Al salir del café Galip pensó que el secreto que buscaba era tan simple como aquel partido de fútbol en blanco y negro. Lo único que tenía que hacer era seguir caminando hacia donde lo llevaran sus pasos sin dejar de observar las imágenes y las caras. Estambul estaba repleto de cafés; uno podía recorrer de arriba abajo toda la ciudad entrando cada doscientos metros en un café.

Cerca ya de Taksim se encontró de repente entre la multitud que salía de un cine. Las caras de aquella gente que caminaba distraída mirando al suelo con las manos en los bolsillos o del brazo unos de otros estaban tan cargadas de significado que Galip incluso pensó que la pesadillesca historia que estaba viviendo carecía de importancia. En los rostros de la multitud que salía del cine podía verse la paz de aquellos que han olvidado sus propias penas porque han tenido la posibilidad de sumergirse hasta el cuello en otra historia. Estaban tanto aquí, en esta calle miserable, como allí, en medio de aquella ficción en la que les hubiera gustado encontrarse en ese momento. Sus memorias, antes vacías por la derrota y el dolor, estaban ahora llenas por una intensa trama que calmaba su tristeza y sus recuerdos. «¡Pueden creer que son otros!», pensó Galip con nostalgia. Por un momento quiso haber contemplado aquella película que poco antes había visto la multitud, perderse en su historia y así tener la posibilidad de ser otro. Veía cómo la gente, que se iba dispersando por la calle, regresaba a ese repugnante mundo de las cosas conocidas mientras miraban los escaparates de tiendas vulgares. «¡Qué rápido se abandonan!», pensó Galip.
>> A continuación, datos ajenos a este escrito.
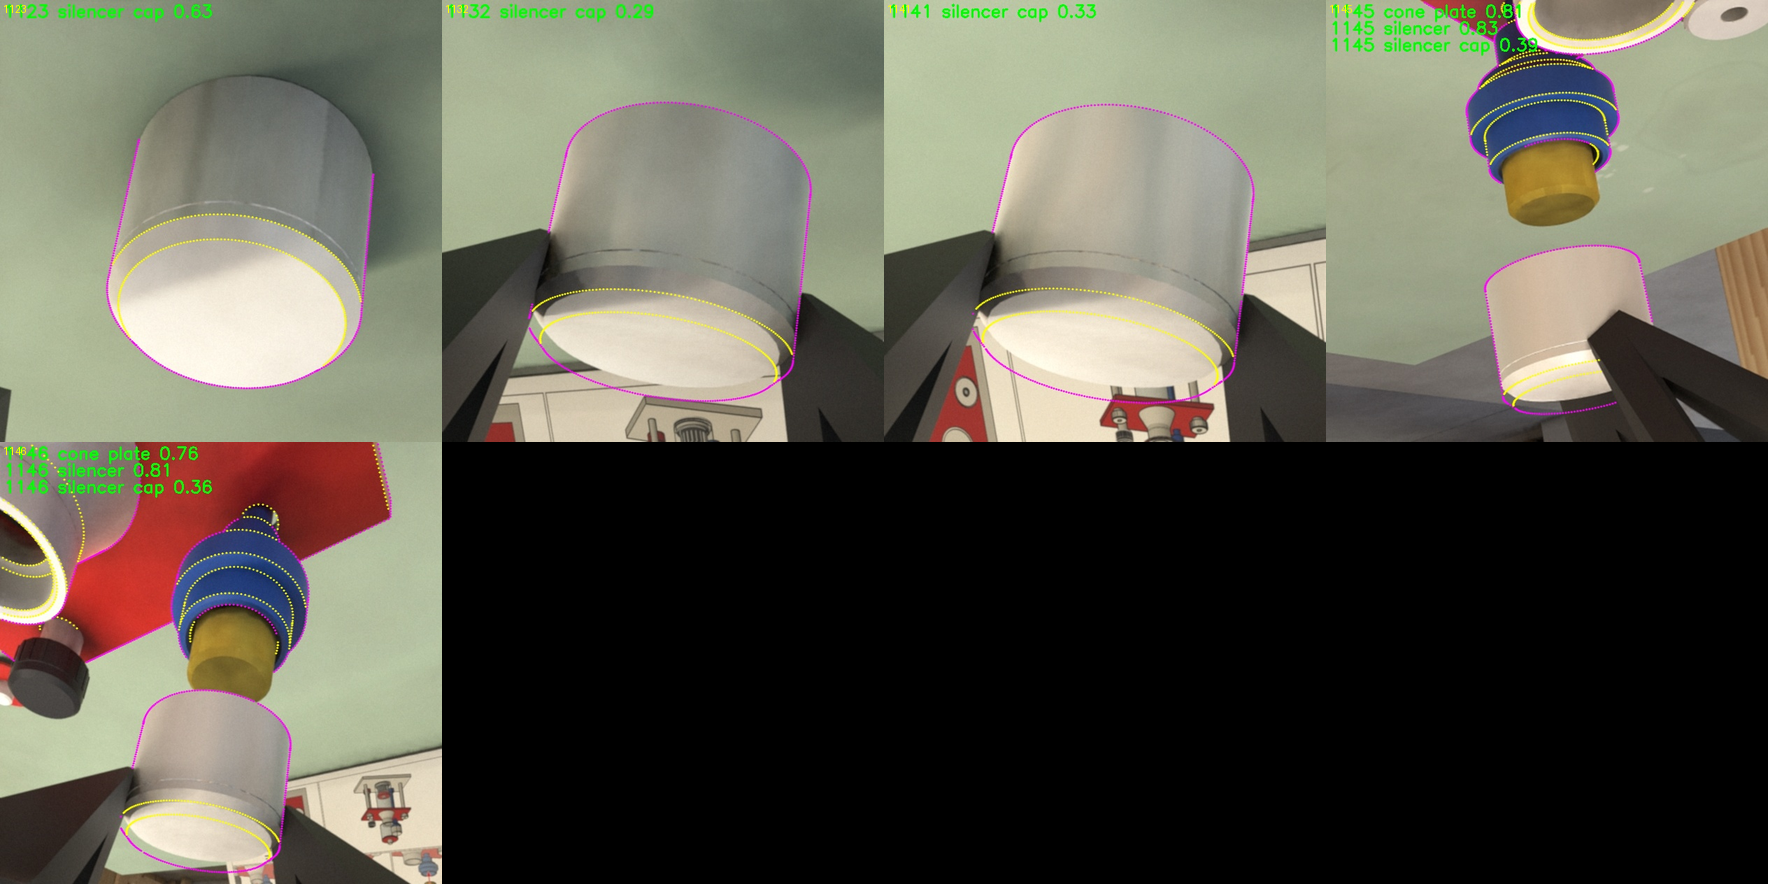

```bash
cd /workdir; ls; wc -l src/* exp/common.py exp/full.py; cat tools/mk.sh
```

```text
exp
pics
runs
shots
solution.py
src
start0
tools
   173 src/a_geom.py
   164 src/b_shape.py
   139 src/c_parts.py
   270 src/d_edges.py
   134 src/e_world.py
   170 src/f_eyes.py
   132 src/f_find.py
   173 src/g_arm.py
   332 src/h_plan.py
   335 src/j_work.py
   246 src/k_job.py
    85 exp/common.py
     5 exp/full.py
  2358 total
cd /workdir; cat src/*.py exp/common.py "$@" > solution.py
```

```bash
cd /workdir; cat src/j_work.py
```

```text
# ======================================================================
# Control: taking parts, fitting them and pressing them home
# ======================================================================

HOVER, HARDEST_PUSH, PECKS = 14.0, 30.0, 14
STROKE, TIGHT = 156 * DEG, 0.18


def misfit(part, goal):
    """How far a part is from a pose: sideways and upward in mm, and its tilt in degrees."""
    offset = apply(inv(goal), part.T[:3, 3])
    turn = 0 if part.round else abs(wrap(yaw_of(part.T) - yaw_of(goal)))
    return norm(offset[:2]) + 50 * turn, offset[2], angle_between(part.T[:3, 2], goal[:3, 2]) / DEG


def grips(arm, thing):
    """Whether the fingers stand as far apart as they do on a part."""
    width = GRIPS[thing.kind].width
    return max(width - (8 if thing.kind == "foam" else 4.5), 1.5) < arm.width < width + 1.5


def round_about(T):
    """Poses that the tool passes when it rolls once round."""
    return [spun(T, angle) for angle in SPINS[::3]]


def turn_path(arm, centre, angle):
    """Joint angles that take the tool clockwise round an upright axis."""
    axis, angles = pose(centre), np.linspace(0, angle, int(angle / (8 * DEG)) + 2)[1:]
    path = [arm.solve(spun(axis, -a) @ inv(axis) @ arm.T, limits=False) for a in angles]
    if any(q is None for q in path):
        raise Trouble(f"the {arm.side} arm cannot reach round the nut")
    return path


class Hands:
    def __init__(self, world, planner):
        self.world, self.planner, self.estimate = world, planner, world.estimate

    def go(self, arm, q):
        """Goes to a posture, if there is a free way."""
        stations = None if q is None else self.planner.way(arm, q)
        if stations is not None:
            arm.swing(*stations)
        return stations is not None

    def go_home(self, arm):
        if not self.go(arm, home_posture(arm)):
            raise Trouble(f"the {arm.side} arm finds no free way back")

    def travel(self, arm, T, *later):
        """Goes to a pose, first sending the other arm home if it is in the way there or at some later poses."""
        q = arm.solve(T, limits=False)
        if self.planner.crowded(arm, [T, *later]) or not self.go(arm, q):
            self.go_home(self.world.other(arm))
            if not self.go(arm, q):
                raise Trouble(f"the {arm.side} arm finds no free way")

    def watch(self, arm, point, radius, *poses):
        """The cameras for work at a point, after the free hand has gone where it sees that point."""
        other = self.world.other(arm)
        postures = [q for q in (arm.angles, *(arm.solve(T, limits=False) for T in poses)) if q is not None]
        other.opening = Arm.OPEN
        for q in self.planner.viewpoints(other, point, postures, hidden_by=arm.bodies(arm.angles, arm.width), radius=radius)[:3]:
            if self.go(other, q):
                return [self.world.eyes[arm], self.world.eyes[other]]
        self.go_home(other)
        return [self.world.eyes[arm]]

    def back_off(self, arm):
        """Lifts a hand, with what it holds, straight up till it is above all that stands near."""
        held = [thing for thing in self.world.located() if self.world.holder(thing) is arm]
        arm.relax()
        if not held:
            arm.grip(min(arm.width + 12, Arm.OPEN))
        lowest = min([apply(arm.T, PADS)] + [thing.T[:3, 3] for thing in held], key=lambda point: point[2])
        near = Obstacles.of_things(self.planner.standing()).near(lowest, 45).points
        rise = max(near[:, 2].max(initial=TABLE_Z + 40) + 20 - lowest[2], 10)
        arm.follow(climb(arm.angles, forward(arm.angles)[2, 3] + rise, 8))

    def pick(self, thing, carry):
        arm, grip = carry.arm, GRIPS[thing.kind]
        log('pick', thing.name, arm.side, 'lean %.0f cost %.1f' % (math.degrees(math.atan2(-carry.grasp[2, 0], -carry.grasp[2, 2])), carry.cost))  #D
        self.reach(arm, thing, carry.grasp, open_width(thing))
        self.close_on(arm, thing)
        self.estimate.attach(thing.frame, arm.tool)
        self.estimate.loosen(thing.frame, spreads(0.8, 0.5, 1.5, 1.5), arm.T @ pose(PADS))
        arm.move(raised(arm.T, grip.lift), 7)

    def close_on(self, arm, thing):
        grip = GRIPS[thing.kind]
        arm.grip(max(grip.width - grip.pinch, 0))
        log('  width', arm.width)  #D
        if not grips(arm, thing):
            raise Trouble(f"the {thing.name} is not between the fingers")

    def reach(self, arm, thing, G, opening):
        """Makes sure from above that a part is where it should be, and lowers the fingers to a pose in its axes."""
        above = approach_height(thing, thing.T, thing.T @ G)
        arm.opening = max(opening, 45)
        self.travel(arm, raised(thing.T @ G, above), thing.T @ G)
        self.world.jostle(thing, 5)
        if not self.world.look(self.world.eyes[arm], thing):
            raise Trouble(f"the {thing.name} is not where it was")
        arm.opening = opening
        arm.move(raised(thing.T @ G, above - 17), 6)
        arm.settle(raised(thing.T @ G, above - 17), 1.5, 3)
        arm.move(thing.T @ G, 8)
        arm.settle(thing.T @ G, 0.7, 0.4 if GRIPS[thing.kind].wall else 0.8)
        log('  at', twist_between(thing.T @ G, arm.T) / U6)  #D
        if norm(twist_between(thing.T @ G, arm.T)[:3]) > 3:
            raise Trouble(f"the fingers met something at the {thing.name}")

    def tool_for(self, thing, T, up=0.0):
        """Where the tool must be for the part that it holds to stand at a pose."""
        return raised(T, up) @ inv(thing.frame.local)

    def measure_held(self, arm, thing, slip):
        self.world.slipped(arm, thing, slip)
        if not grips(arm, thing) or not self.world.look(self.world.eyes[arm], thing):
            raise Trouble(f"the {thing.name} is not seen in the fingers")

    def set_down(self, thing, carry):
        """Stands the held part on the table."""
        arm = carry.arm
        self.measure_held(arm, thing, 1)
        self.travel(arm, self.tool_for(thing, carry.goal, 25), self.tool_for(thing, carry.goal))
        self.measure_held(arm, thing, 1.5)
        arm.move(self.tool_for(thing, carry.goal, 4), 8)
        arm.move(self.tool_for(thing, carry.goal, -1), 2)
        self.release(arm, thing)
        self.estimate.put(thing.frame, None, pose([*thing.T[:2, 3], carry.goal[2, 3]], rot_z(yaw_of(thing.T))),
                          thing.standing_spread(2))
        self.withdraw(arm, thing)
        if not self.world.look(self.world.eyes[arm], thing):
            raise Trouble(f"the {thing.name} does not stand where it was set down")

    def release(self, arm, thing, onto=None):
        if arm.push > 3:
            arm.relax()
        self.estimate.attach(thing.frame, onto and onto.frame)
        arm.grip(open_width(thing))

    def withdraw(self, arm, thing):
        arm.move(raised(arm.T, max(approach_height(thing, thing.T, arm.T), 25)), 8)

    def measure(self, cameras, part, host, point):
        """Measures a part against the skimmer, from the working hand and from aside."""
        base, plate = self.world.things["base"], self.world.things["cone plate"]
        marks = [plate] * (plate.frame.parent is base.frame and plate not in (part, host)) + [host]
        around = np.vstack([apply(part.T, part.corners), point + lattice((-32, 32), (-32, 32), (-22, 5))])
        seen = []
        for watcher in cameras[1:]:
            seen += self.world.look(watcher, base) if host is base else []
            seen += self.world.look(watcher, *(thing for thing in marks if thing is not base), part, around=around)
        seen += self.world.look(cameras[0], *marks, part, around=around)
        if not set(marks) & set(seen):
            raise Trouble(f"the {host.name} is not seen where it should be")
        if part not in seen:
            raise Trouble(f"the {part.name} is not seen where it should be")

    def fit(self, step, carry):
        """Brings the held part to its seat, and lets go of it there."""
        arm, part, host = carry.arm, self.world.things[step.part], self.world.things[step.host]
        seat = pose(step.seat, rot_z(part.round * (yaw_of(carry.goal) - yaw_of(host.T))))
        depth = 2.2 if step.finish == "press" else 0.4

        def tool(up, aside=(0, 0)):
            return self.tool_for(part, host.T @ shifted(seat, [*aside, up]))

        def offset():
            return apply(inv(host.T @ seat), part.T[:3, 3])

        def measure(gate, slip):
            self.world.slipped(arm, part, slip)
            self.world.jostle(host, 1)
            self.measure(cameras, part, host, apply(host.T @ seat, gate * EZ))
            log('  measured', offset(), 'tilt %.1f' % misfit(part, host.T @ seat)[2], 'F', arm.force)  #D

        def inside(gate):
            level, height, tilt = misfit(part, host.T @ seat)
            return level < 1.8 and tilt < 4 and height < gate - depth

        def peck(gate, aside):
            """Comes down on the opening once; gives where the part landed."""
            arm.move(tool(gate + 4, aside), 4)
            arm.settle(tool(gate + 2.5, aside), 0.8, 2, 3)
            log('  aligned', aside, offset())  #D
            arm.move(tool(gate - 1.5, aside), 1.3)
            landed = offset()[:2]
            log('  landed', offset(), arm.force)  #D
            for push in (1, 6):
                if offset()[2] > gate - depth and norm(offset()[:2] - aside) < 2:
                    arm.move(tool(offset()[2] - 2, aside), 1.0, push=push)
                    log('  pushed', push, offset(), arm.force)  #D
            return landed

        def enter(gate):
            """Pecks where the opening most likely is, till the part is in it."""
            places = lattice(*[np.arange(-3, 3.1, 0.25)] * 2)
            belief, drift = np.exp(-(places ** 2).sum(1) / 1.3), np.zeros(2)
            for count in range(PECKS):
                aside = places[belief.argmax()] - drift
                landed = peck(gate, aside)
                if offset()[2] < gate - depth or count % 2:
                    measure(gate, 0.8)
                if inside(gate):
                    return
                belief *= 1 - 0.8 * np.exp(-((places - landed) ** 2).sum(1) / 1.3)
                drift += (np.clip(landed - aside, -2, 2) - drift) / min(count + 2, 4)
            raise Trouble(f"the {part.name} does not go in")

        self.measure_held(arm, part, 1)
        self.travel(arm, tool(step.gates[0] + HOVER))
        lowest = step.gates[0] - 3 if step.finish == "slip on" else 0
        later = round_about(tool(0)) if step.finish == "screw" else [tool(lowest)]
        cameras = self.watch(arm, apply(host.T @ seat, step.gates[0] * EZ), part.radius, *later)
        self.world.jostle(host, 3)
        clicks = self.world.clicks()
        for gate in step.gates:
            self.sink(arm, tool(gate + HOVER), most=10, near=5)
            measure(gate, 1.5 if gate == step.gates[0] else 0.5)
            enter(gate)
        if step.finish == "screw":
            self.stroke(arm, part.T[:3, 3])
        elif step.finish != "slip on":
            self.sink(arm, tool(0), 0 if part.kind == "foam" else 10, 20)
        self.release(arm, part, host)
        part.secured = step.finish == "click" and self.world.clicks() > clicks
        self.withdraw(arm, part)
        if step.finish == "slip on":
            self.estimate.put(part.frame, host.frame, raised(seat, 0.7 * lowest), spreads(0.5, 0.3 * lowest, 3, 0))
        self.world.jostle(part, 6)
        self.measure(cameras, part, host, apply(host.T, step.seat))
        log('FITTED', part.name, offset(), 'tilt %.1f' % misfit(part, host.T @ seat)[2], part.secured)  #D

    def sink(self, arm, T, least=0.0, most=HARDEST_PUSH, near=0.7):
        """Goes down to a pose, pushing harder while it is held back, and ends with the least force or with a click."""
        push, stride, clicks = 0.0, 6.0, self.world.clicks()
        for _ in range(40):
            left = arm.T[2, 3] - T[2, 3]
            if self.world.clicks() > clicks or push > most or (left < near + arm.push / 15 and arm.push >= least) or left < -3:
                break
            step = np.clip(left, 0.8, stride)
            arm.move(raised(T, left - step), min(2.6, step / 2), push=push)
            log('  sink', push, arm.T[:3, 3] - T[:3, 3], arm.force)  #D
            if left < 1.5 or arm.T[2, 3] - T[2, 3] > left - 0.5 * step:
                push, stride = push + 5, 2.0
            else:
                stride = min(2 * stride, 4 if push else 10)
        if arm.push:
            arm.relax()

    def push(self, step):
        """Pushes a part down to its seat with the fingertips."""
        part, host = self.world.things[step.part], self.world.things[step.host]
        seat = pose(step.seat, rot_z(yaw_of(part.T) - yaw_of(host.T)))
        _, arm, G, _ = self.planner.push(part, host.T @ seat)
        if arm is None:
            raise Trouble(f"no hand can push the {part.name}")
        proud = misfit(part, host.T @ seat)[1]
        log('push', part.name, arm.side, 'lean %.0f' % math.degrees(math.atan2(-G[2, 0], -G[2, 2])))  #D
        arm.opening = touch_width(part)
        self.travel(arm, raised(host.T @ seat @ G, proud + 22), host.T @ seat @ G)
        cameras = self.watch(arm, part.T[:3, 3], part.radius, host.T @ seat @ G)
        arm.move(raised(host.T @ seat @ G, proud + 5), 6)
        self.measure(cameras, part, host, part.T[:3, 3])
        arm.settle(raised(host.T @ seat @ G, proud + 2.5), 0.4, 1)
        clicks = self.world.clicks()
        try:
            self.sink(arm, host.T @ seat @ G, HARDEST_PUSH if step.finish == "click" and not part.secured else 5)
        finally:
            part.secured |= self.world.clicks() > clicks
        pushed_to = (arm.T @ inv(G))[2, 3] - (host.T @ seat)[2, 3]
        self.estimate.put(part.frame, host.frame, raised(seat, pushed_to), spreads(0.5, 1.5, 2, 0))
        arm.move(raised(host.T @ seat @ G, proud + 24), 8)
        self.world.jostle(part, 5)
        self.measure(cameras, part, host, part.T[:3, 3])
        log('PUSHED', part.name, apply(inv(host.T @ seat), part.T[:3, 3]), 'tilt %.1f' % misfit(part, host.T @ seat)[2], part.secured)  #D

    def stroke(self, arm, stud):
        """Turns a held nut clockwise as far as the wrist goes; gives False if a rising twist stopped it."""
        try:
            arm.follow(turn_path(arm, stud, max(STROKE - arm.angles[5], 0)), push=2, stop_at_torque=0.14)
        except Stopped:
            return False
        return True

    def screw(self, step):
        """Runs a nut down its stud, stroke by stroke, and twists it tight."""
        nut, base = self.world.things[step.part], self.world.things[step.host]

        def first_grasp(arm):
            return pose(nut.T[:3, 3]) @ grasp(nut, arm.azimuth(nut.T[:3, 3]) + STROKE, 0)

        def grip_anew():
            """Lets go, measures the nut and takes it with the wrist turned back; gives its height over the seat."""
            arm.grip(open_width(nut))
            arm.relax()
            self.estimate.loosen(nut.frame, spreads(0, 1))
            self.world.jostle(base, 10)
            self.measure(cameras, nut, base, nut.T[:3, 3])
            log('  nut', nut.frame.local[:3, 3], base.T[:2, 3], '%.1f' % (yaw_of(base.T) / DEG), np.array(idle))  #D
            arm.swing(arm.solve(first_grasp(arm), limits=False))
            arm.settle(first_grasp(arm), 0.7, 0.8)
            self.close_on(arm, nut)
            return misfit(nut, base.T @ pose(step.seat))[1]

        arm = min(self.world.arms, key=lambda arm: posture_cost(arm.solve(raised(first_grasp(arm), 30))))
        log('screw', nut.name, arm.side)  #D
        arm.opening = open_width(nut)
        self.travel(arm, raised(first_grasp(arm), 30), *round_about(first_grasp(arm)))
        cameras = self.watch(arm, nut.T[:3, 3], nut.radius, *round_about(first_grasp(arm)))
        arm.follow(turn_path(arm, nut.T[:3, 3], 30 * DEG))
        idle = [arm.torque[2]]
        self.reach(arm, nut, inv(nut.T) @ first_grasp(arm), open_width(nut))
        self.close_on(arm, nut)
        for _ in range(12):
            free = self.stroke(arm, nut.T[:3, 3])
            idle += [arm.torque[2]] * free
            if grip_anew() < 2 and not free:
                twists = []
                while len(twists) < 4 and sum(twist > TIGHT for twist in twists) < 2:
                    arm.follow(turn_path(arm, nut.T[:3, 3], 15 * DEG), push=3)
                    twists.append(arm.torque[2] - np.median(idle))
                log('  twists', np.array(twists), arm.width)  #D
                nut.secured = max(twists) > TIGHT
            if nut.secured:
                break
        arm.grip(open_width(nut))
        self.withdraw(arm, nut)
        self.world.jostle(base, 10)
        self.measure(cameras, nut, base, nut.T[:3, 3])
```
No obstante, para poder ser otro, uno debía emplear todas sus fuerzas. Al llegar a la plaza de Taksim, Galip sintió en su corazón una decisión capaz de poner en movimiento toda su voluntad con ese objetivo. «¡Soy otro!», se dijo. Era un sentimiento agradable, le hacía percibir que no sólo cambiaban las heladas aceras bajo sus pies y toda la plaza rodeada de anuncios de Coca-Cola y conservas, sino también su propia personalidad, de la cabeza a los pies. Uno podía incluso creer que era posible cambiar el mundo entero a fuerza de repetir con decisión aquella frase, pero tampoco había por qué ir tan lejos. «¡Soy otro!», se dijo Galip. Notó con agrado cómo se elevaba en su interior, como si fuera una nueva vida, una música cargada con los recuerdos y las penas de otra persona a la que no quería nombrar. Inmersa en aquella música, la plaza de Taksim, uno de los centros básicos que definían la geografía de toda su existencia, cambió lentamente, con sus autobuses, que la rodeaban como enormes pavos, y sus trolebuses, que se desplazaban lentos como langostas absortas, y se transformó en la engalanada plaza «moderna» de un país desesperado y empobrecido en el que Galip ponía el pie por primera vez. Así monumento a la República cubierto de nieve, las amplias caleras griegas que no daban a ninguna parte, y el edificio de la Ópera que Galip había contemplado arder con satisfacción diez años atrás, se convirtieron en partes auténticas del pasado imaginario del que pretendían ser indicios. Galip no logró ver una cara misteriosa ni una bolsa de plástico que pudiera ser señal de un segundo mundo cubierto por velos entre la multitud que esperaba inquieta en las paradas de los autobuses y que se subía a los vehículos a empujones.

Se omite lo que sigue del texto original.